Интересно, что Жюль Верн предсказывает – причем в гротескно преувеличенном виде – ту общественную роль, которую техника станет играть лишь намного позже, и о которой будет писать Райнер Бенэм в своём анализе «Первого машинного века». Хотя Бенэм, рассуждая о том, что техника начала ХХ века индивидуалистична (в отличие от пароходов и поездов), не проговаривает до конца всего того, что стоило бы сказать.

По словам Бэнема, «…автомобиль, символическая для Первого машинного века машина, был [в начале ХХ века] достоянием элиты, а не масс. Он был чем-то большим, чем просто символ власти; для большей части элиты он означал безрассудное влечение к новому виду власти. Одна из курьезных черт начала индустриальной эпохи, на которую обычно не обращают внимания, состоит в том, что, несмотря на зависимость от механической энергии, мало кто из представителей элиты мог похвастаться личным опытом управления этой энергией» [Reyner Banham.Theory and Design in the First Machine Age. N. Y. 1967. P. 10-11]. В этом смысле Маринетти, происходивший из богатой семьи и умевший водить автомобиль, был редким исключением, и благодаря этому исключению появился футуризм.
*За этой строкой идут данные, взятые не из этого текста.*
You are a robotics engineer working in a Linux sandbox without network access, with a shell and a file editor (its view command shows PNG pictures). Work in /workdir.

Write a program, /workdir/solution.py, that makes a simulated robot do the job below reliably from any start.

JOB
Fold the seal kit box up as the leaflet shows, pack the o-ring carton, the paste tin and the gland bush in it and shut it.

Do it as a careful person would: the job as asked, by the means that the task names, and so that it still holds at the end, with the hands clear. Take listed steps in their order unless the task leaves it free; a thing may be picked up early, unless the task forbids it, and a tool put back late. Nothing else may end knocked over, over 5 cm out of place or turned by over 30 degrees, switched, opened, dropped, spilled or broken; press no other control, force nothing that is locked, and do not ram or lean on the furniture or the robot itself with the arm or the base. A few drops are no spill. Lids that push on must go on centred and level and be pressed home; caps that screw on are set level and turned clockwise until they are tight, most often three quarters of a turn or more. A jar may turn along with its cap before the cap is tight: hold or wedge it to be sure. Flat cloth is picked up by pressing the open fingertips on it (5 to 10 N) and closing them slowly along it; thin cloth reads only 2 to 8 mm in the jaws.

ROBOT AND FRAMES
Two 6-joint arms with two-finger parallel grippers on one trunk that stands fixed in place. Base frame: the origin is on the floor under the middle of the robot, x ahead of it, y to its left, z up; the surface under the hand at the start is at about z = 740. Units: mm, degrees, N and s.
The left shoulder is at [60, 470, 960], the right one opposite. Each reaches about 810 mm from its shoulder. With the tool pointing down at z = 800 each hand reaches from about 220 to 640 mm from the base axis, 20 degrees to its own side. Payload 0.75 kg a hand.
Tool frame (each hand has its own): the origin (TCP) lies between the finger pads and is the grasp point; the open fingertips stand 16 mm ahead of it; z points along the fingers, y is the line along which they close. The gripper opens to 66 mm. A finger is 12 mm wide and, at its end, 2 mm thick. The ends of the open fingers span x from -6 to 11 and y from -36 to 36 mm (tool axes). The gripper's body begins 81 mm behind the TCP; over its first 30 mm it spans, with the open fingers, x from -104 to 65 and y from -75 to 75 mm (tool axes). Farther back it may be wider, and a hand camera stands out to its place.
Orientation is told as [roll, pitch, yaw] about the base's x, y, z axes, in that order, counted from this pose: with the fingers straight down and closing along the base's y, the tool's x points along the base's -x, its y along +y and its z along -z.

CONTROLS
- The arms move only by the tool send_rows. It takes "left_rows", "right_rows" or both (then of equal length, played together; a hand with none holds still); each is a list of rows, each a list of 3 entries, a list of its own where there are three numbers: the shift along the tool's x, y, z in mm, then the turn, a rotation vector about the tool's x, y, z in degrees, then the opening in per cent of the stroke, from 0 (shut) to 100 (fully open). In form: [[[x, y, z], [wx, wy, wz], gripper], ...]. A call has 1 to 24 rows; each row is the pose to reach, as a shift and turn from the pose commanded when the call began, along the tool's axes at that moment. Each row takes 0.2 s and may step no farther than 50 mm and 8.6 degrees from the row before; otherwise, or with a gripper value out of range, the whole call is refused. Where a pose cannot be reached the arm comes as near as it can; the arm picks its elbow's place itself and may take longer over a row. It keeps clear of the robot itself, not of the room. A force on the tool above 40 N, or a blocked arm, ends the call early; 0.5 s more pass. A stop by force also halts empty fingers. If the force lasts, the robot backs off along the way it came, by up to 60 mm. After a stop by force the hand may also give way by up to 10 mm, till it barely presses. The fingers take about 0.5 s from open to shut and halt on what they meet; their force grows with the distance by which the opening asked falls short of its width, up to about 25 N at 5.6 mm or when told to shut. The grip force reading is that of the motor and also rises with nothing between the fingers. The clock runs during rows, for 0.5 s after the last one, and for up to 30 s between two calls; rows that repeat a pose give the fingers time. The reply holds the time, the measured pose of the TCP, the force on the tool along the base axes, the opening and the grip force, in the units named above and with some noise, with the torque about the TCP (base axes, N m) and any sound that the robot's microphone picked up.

Julius LeBlanc Stewart. Les Dames Goldsmith au bois de Boulogne en 1897 sur une voiturette, 1901

К этому стоит прибавить, что техника XIX века – прежде всего общественный институт, она находится в коллективном владении, как железные дороги и пароходные компании. Она требует сложных форм общественной организации не только для своего производства, но и для функционирования. При этом модель ее функционирования аналогична демократии. Волей-неволей эта техника нивелирует общественные различия, поскольку пассажиры первого и третьего класса вынуждены подчиняться одному расписанию.

Напротив, техника начала XX века индивидуалистична, она не только подчёркивает социальное неравенство, но и служит средством самовыражения в не меньшей мере, чем костюм. И, продолжая властную метафору Бэнема, скажем, что она подобна вождистской власти, эстетизирующей политику.

Paul Colin. Peugeot accélération, 1935

Когда-то очень давно Марсель Пруст, заканчивая первый том своей эпопеи, выражал сомнение в том, что автомобили, проезжающие по аллеям Булонского леса, могут сравниться в своей элегантности с экипажами былых времен: «Какой ужас! – думалось мне. – Неужели эти автомобили столь же элегантны, как прежние выезды?» [Марсель Пруст. В поисках утраченного времени: По направлению к Свану. М. 1992. С. 363]. Нынче изящества больше нет, заключал писатель, чувствуя, что стареет. Но, кажется, он ошибался.